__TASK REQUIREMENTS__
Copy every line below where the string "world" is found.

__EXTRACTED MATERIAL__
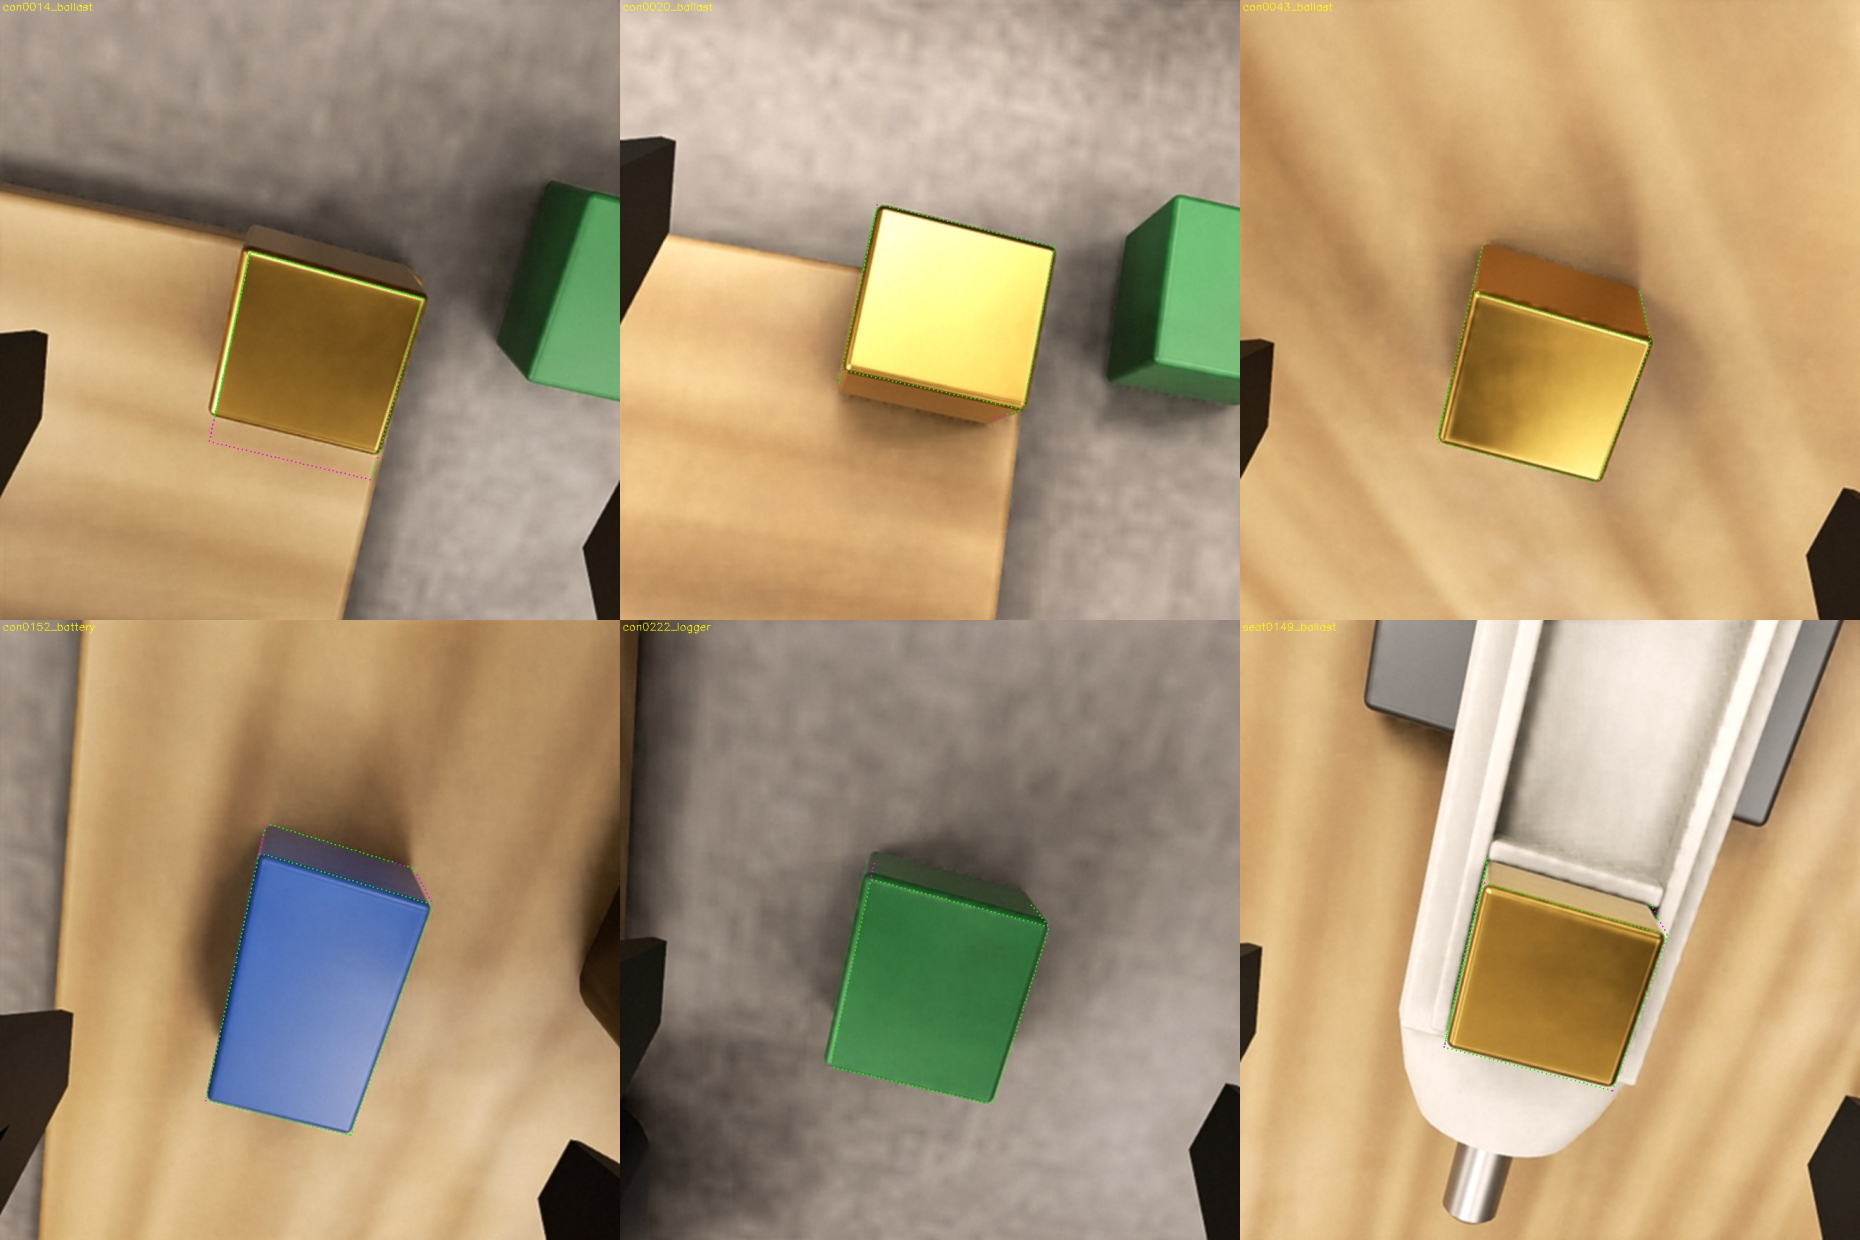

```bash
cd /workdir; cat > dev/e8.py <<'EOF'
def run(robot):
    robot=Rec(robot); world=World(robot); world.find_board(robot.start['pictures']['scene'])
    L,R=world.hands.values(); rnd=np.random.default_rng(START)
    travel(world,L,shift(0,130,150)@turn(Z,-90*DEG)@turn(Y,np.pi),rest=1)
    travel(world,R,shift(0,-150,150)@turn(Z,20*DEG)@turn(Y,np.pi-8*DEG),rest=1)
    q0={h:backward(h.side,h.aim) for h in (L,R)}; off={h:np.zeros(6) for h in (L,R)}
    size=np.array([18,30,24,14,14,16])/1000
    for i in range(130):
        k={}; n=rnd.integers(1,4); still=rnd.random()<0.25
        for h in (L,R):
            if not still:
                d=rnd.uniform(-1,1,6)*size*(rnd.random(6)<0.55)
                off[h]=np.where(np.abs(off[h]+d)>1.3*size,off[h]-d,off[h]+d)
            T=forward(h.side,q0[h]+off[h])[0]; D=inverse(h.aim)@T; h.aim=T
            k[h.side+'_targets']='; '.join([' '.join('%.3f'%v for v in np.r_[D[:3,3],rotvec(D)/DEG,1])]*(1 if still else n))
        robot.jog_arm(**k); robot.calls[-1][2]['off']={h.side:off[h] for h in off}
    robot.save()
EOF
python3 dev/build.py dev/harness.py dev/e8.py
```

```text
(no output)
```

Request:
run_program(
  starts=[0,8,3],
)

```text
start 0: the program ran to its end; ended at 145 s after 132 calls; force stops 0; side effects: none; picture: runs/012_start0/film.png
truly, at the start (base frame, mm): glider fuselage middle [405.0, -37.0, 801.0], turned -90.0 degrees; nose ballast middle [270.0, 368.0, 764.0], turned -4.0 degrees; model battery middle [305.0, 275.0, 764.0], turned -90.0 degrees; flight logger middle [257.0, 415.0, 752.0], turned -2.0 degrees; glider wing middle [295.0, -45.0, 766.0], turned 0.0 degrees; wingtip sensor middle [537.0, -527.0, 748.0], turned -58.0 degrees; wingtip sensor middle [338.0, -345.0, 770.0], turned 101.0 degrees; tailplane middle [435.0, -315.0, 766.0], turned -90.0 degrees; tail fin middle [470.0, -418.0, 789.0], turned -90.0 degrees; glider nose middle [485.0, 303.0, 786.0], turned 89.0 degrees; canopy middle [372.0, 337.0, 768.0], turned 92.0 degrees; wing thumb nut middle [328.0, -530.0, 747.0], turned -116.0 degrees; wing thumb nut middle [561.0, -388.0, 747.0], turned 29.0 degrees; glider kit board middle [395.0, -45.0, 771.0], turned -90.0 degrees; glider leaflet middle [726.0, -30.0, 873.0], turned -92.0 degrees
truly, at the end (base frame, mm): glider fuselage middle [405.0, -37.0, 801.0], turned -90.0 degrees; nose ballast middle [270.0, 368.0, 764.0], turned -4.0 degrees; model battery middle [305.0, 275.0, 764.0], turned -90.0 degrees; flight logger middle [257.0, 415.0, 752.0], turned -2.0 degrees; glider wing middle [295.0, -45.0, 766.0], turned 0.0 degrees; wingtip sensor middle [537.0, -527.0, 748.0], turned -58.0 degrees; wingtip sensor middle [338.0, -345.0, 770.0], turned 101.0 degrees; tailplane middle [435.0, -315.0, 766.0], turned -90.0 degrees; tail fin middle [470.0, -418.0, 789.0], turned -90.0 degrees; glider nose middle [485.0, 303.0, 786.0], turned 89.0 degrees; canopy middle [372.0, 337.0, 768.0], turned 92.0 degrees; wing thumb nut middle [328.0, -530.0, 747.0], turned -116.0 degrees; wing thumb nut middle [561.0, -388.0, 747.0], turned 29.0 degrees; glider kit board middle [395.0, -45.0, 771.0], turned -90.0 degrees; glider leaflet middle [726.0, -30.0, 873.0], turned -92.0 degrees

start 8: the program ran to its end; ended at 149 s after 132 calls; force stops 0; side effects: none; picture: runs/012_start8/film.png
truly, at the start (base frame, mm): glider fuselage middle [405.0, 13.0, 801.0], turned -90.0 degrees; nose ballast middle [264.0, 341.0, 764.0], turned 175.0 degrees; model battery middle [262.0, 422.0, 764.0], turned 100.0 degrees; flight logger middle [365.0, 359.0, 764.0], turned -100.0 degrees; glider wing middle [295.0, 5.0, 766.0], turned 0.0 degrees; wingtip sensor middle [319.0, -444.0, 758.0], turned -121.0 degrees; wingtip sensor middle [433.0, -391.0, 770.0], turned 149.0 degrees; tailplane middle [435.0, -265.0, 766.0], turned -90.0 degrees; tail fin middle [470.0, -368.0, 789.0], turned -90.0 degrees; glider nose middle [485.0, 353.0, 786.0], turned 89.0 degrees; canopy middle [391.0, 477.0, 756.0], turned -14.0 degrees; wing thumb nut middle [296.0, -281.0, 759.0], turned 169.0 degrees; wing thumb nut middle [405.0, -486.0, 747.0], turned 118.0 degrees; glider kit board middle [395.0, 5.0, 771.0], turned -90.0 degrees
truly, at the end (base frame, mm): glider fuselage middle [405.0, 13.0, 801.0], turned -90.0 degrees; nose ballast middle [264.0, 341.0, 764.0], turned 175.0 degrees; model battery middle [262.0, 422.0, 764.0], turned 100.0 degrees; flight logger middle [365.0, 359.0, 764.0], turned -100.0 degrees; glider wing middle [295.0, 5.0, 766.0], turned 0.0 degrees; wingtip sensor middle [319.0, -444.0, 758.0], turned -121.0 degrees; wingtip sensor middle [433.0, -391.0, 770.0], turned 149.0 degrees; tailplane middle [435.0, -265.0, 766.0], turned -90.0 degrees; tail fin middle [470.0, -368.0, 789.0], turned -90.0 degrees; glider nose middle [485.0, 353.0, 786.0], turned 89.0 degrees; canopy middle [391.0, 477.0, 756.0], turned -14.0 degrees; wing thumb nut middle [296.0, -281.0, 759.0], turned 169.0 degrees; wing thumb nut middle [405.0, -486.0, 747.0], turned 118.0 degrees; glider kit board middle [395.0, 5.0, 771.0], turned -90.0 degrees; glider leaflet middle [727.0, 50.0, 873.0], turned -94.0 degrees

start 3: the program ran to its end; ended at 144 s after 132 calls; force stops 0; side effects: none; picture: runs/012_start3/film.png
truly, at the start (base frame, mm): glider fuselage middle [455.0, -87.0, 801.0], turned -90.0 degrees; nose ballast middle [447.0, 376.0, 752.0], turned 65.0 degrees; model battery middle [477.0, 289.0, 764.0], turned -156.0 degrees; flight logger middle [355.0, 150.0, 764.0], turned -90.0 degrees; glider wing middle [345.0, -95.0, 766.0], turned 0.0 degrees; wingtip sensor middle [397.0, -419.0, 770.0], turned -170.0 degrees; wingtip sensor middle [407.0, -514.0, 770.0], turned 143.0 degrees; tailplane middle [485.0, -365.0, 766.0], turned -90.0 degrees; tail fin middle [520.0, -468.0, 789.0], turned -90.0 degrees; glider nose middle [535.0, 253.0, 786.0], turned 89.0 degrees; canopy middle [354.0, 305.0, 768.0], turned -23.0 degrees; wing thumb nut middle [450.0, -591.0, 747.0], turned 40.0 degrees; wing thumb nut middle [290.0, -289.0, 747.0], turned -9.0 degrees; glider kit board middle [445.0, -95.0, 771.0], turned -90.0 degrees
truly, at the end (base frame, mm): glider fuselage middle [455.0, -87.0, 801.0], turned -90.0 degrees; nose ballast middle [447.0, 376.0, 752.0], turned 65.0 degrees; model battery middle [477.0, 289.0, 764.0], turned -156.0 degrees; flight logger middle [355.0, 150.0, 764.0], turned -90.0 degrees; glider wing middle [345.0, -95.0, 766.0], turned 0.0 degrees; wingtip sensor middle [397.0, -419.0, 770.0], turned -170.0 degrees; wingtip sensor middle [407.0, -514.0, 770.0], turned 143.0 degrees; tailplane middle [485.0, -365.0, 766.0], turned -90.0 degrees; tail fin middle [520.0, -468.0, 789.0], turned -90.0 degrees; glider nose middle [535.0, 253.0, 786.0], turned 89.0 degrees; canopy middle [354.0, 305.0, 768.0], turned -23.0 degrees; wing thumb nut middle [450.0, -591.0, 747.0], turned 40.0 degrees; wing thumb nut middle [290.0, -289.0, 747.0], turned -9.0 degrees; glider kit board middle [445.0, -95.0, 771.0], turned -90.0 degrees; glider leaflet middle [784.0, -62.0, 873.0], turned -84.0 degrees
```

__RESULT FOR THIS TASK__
    robot=Rec(robot); world=World(robot); world.find_board(robot.start['pictures']['scene'])
    L,R=world.hands.values(); rnd=np.random.default_rng(START)
    travel(world,L,shift(0,130,150)@turn(Z,-90*DEG)@turn(Y,np.pi),rest=1)
    travel(world,R,shift(0,-150,150)@turn(Z,20*DEG)@turn(Y,np.pi-8*DEG),rest=1)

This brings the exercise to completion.